< Psalmen 144 >
1 Een psalm van David. Gezegend zij de HEERE, mijn Rotssteen, Die mijn handen onderwijst ten strijde, mijn vingeren ten oorlog;
a i Davide Andriañeñe t’Iehovà lamilamiko, mpañoke o tañakoo hialy, ty rambon-tañako hihotakotake,
2 Mijn Goedertierenheid en mijn Burg, mijn Hoog Vertrek en mijn Bevrijder voor mij, mijn Schild, en op Wien ik mij betrouwe; Die mijn volk aan mij onderwerpt!

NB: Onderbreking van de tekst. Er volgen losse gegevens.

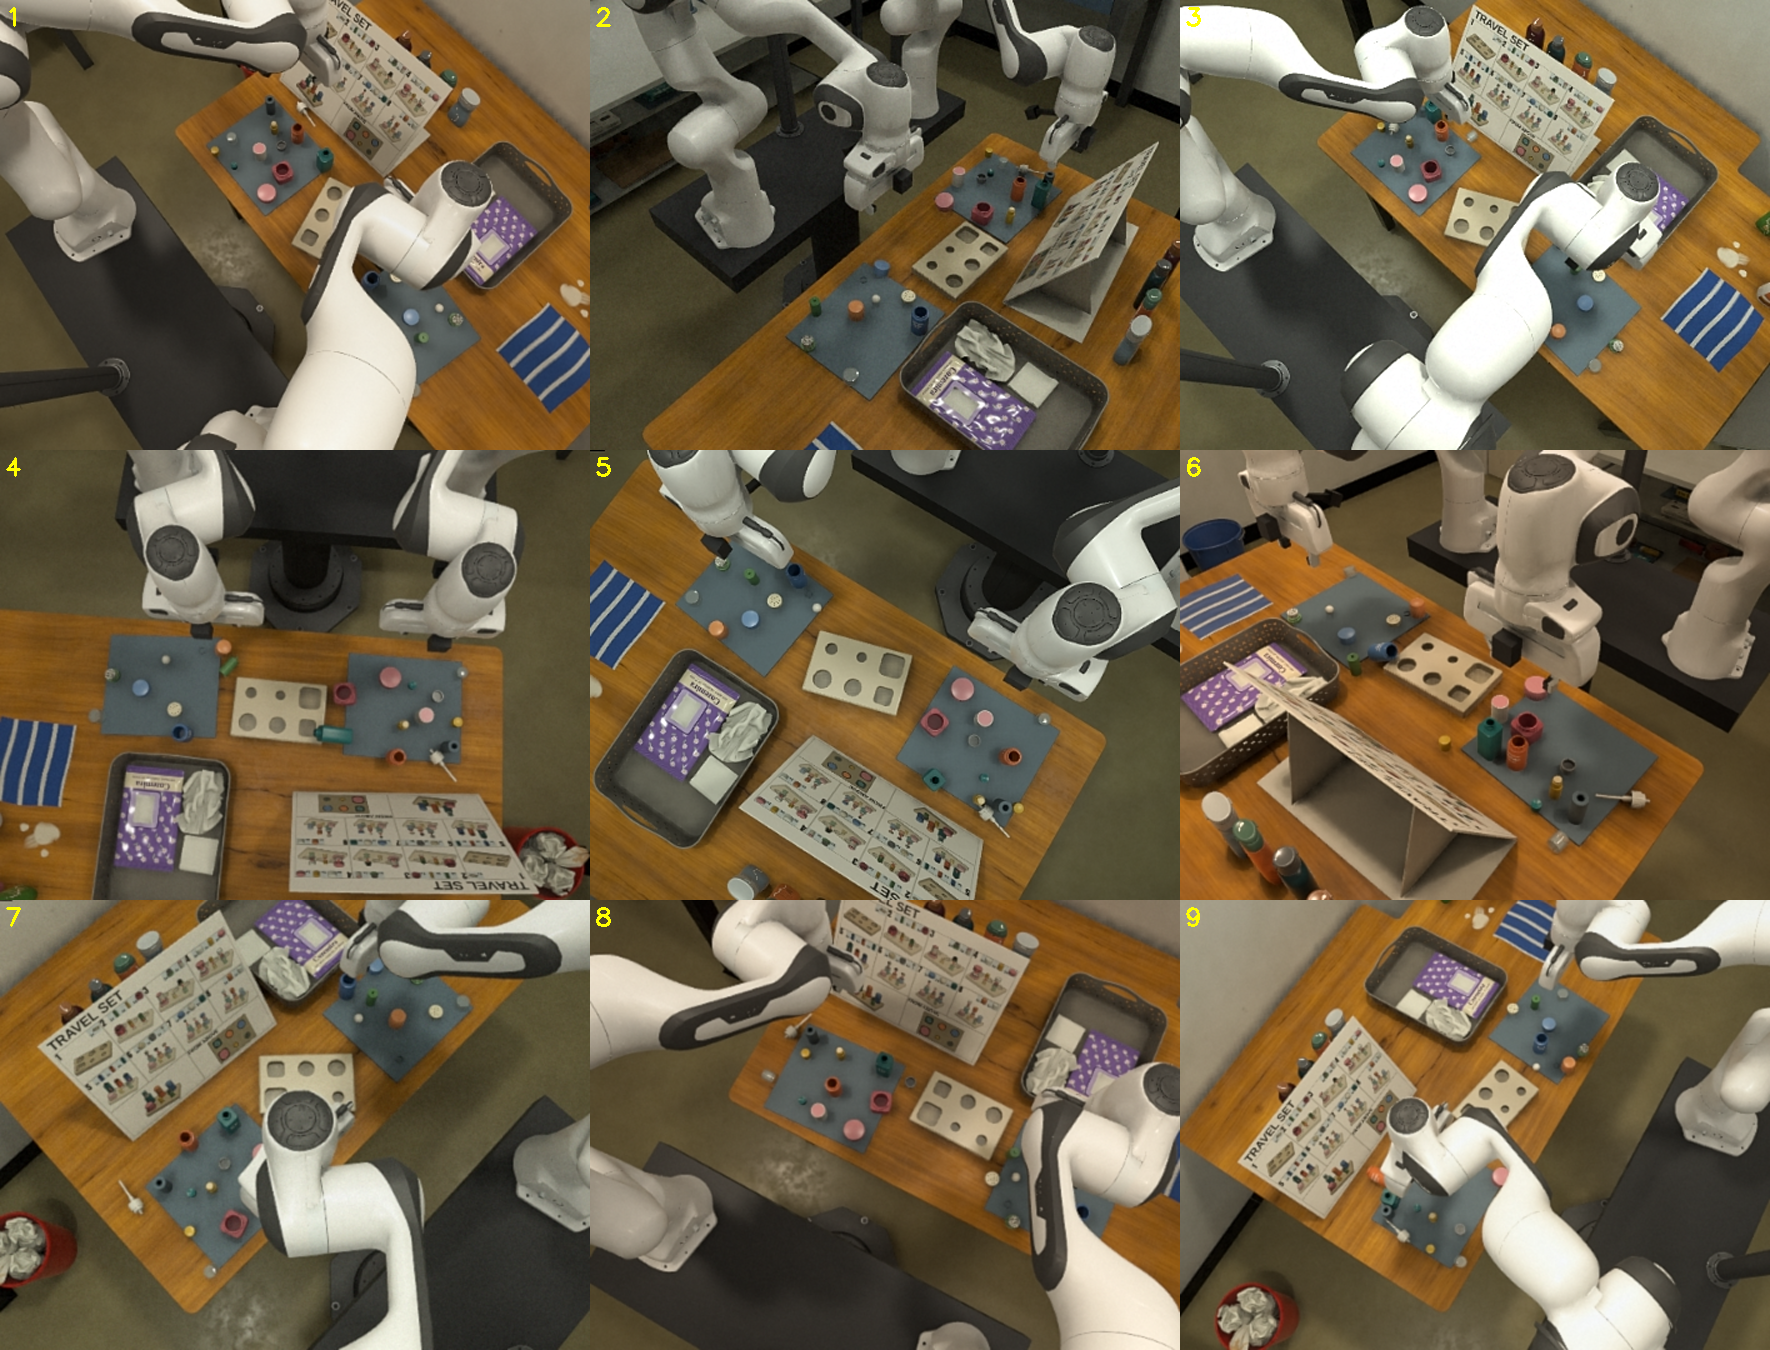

i mpiferenaiñe ahy naho rovakoy, ie tambohoko abo naho ty Mpañahañ’ahy, ty kalan-defoko naho fipalirako, mpampiambàne’ ondatikoo amako.
3 O HEERE! wat is de mens, dat Gij hem kent, het kind des mensen, dat Gij het acht?
O ry Iehovà, inoñ’ ondatio te haoñe’o, naho o ana’ondatio t’ie tsakorè’o?
4 De mens is der ijdelheid gelijk; zijn dagen zijn als een voorbijgaande schaduw.
Fa hoe kofòke t’indaty; talinjo mihelañe o andro’eo.
5 Neig Uw hemelen, HEERE! en daal neder; raak de bergen aan, dat zij roken.
Avohoro o likera’oo ry Iehovà le mizotsoa; paoho o vohitseo hahatoeñe.
6 Bliksem bliksem, en verstrooi hen; zend Uw pijlen uit, en verdoe hen.
Ahiririño mb’eo ty helatse hampiparatsiahe’o, iraho mb’eo o ana-pale’oo hampibaibay iareo.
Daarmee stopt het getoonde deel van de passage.